Health & Safety questions

Your Health & Safety questions answered by EP Risk’s qualified health and safety consultants

A diagram which may help to answer your Health & Safety questionsMust I have a safety management system in place?
If you employ five or more employees, you have a legal duty to have a written policy describing how you will manage health and safety in your business and let others know about your commitment to it.

Do I need to complete a fire risk assessment?
You have a responsibility for fire safety in business or other non-domestic premises if you are an employer, the owner, the landlord, the occupier or anyone else with control of the premises. Part of this responsibility includes carrying out a fire risk assessment of the premises and reviewing it regularly. It may be necessary to appoint a ‘competent person’, such as an external consultant, to help assist with the completion of a fire risk assessment if you don’t have the expertise or time to do so yourself.

There has been an accident at work, what do I do?
First, take prompt emergency action, such as first aid, and ensure the area surrounding the accident is made safe. Once the casualty is removed it is important that the scene is preserved, the names of any witnesses are recorded and the person responsible for health and safety is notified. It may be necessary to report the incident to the HSE under RIDDOR. The person responsible for health and safety will determine if this is applicable or not. It is important that all accidents are investigated as it will help give an understanding of how and why things went wrong.

Why do I need to create activity risk assessments?
As an employer you have a legal duty under Regulation 3 of the Management of Health and Safety at Work Regulations 1999 to control health and safety risks. The easiest and most commonly applied way of recording these controls is through the completion of risk assessments. Risk assessments should include any significant findings including what the risks are, what controls you already have in place and any further action that may be required.

How many first aiders do I need?
First aid regulations require employers to provide adequate and appropriate first-aid equipment, facilities and people. What is adequate and appropriate will depend on your circumstances, so you should assess your first aid needs. Smaller, low-level hazards may need only the minimum provision, whereas larger; more hazardous environments may require a greater provision. As a minimum you should provide a first aid kit, an appointed person to take charge of first-aid arrangements and information for the employees about first-aid arrangements.

DSEAR Health & Safety questions

Where does DSEAR apply?
DSEAR (Dangerous Substances and Explosive Atmospheres Regulations 2002) apply whenever a dangerous substance is or is liable to be present at the workplace. Dangerous substances include preparations and dusts with the potential to give rise to fires, explosions and similar energetic events which can affect the safety of employees and others.

Can you give examples?
Dangerous substances may include: Petrol, LPG, paints, thinners, varnishes and certain types of dust – for example, coal, wood, grain, flour and sugar – certain metals and synthetic organic chemicals.

What’s my first step?
Check if substances or preparations in your workplace are classified under CHIP regulations as explosive, oxidising, extremely flammable, highly flammable or flammable.

And the second?
Check the information on your COSHH assessments and the material safety data sheets.

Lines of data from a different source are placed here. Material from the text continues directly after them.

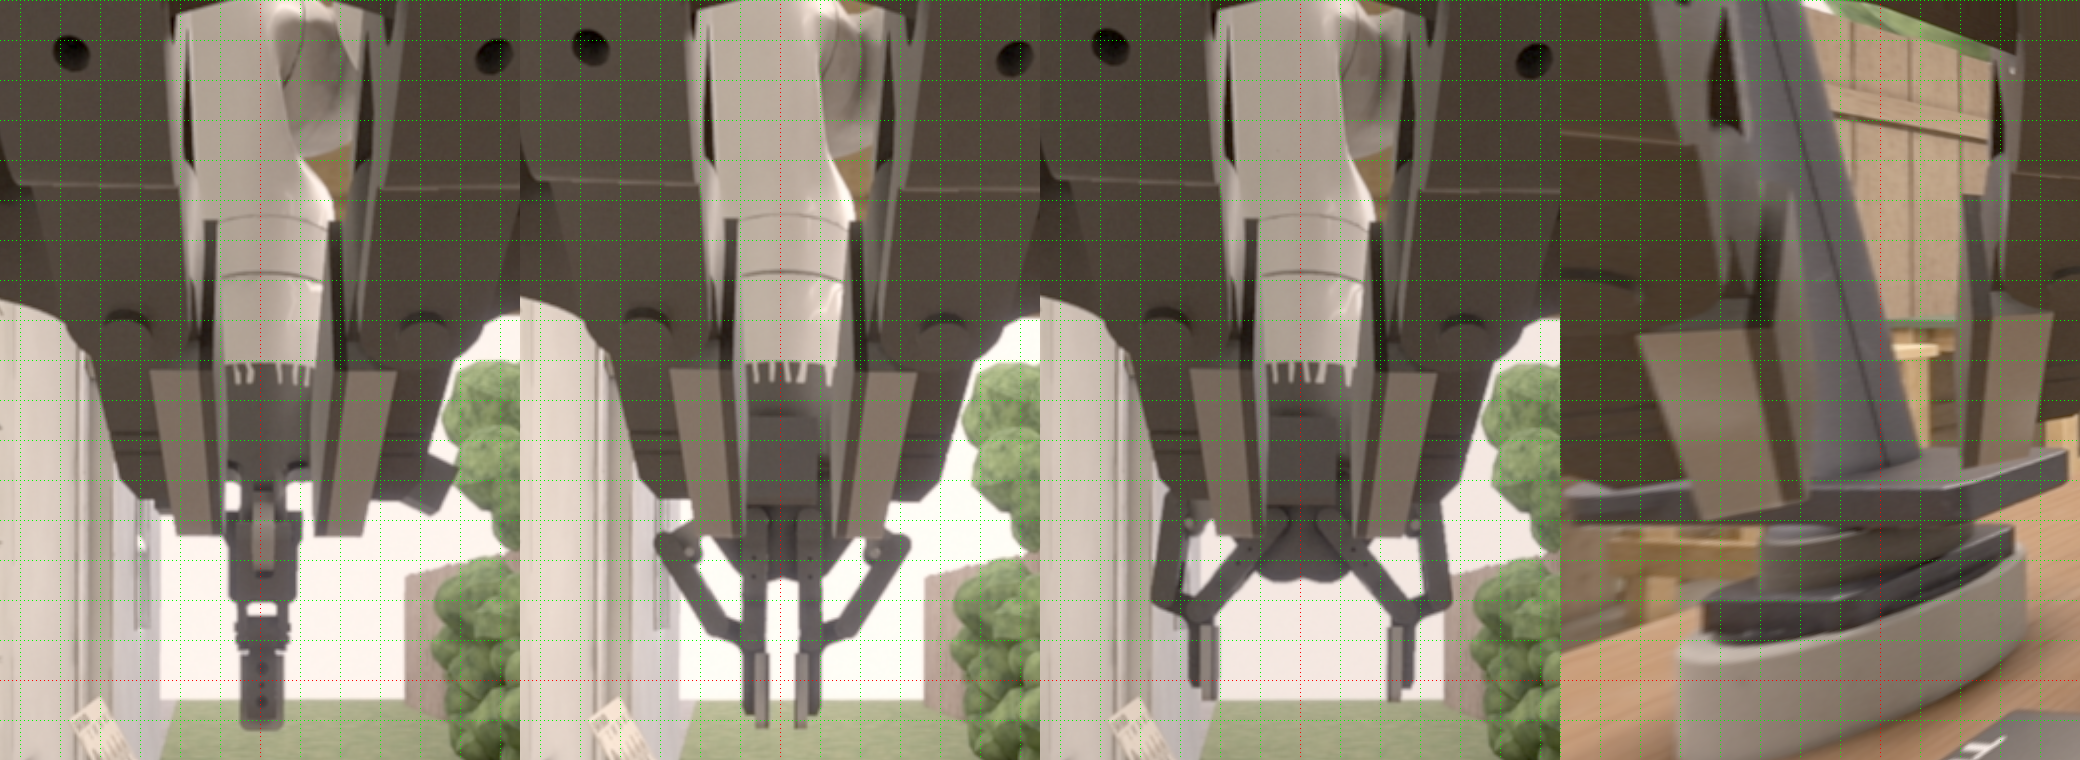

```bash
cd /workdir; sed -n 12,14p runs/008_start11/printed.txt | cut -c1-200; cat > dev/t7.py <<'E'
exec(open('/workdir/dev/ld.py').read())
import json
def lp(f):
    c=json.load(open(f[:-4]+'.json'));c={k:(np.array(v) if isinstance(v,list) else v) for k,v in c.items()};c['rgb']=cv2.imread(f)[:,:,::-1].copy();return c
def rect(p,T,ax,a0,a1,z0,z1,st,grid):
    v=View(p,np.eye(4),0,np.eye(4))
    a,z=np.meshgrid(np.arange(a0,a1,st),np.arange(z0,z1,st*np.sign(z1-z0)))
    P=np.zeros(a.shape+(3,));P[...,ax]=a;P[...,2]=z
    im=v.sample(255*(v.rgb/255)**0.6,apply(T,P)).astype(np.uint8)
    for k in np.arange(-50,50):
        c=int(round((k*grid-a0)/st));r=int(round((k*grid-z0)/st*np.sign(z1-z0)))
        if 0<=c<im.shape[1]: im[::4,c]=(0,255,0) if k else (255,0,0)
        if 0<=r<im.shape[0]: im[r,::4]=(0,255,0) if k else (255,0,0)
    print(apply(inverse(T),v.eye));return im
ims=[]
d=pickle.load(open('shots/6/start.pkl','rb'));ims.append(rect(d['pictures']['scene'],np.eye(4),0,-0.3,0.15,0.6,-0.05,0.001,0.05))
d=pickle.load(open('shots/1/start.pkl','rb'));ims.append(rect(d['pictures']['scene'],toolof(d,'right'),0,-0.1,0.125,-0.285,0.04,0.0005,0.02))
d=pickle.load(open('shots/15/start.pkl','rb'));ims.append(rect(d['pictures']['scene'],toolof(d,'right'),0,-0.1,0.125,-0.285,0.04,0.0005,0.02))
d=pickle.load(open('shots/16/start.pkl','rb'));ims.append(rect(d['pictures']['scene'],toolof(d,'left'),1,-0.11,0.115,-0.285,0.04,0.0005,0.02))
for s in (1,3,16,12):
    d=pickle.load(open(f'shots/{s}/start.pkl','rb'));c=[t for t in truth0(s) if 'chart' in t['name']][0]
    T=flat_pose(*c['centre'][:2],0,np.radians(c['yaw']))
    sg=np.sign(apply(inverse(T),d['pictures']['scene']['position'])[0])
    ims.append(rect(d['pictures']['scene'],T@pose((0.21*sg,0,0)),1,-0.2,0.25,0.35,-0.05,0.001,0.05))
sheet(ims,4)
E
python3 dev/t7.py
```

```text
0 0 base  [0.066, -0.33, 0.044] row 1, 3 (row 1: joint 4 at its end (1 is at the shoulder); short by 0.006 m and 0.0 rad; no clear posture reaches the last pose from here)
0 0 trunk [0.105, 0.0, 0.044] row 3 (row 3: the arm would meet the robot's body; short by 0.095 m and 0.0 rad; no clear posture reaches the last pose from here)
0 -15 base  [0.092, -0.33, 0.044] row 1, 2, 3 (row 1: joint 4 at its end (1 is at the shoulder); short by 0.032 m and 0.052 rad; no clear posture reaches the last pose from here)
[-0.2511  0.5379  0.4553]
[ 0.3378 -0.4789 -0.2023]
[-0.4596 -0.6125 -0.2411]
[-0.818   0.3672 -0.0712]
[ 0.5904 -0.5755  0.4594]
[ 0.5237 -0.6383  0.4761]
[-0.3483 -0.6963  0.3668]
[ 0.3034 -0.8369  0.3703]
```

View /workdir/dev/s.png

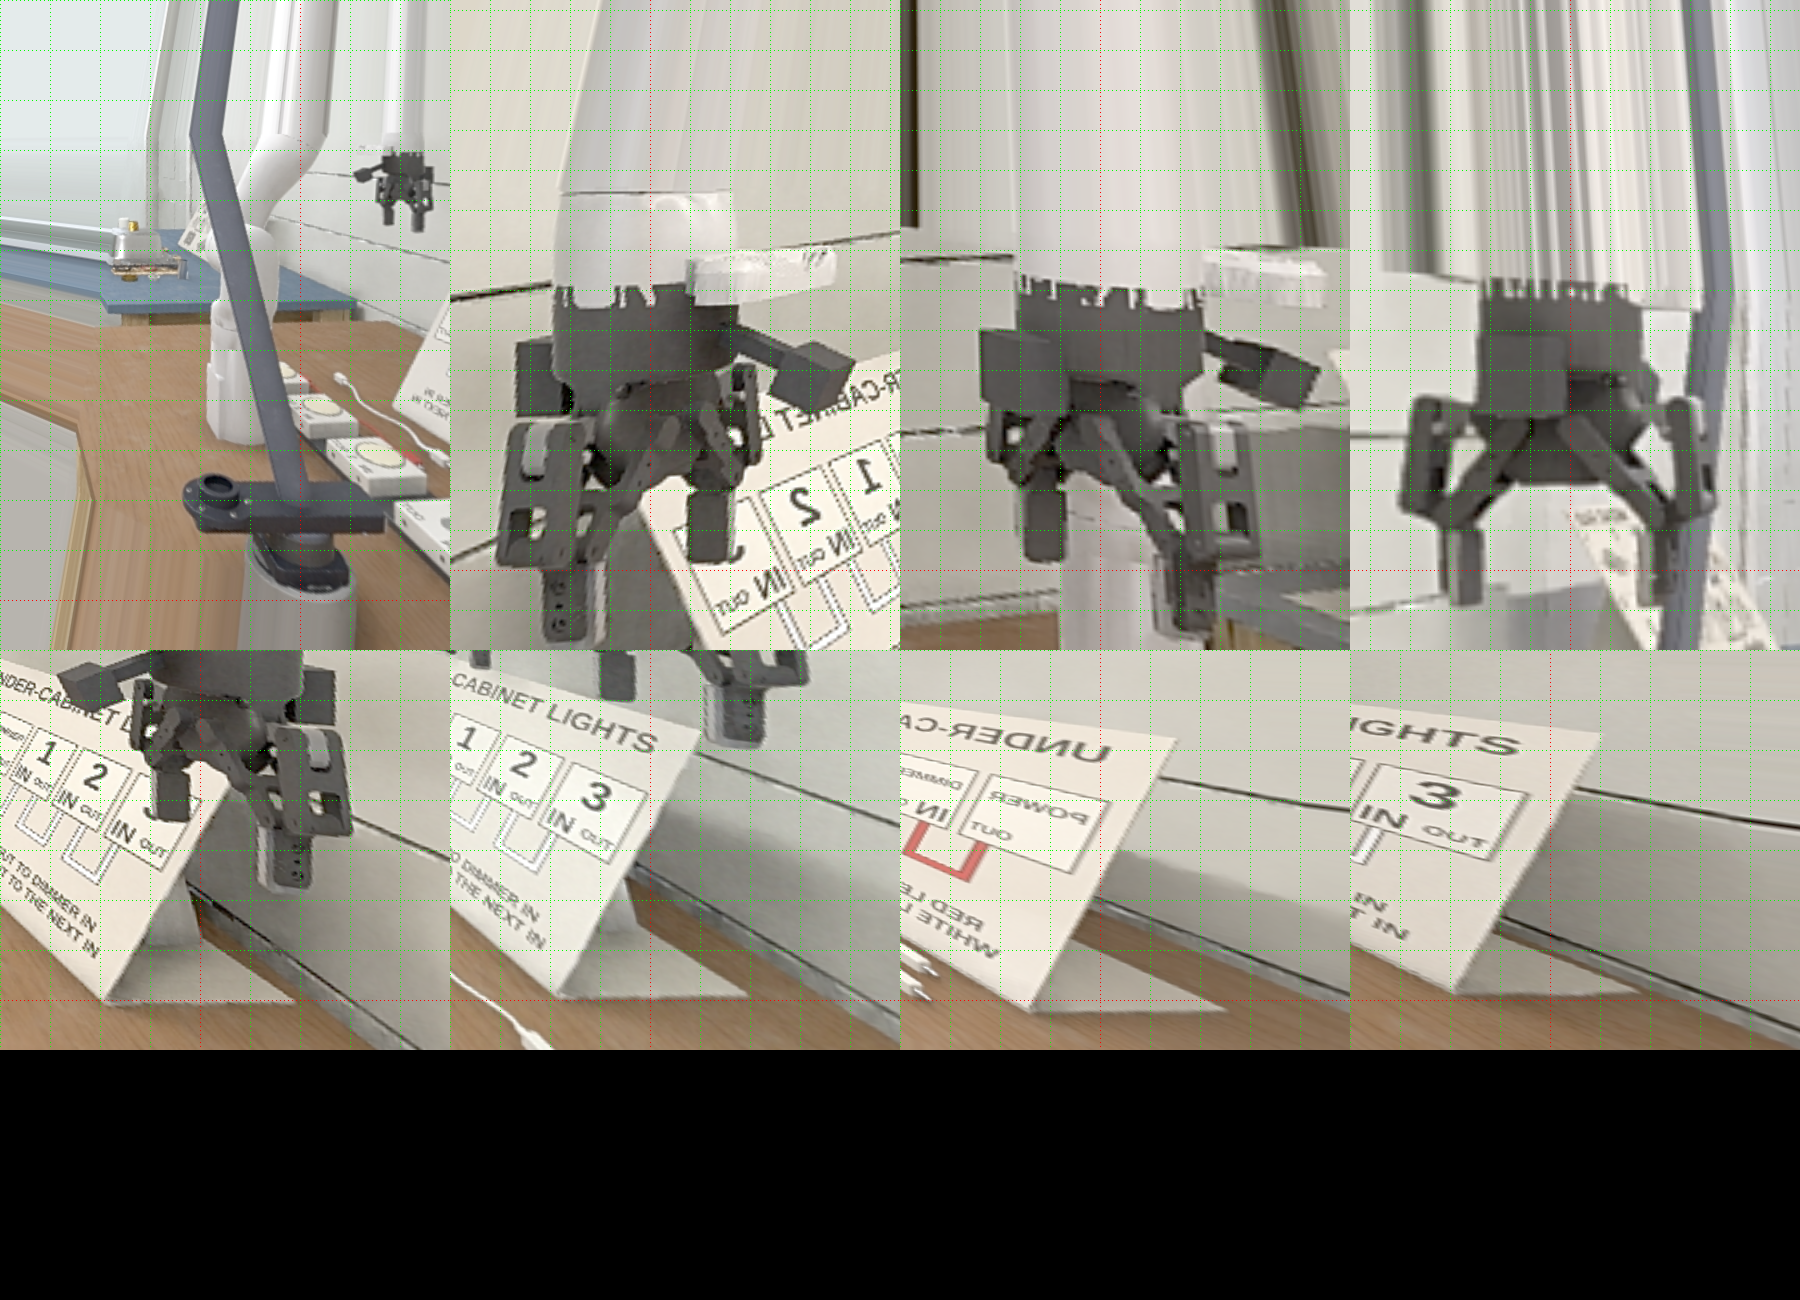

What other assessments should I make?

  • Assess the physical and chemical properties of the substance or preparations and the work processes involved to see whether the activity creates a potential for fire, explosion or similar energetic event.
  • Check if your storage of acetylene, LPG or your flammable store, could in the event of an incident compromise business continuity because of exclusion zones imposed by the emergency services.
  • Check to see if the work activity involves the creation or handling of potentially combustible or explosive dusts – for example, decanting, sawing, milling and sanding operations.
  • Check if your flammable store exceeds the guidance of HSG51, DSEAR Regulation 5. It is advised to only store internally in the working area the minimum quantity needed for frequent usage for half a day or a single shift.

Need I look beyond my own workplace?
Yes. Consider whether your neighbour’s processes could have an impact on your current fire risk assessment and your emergency procedures.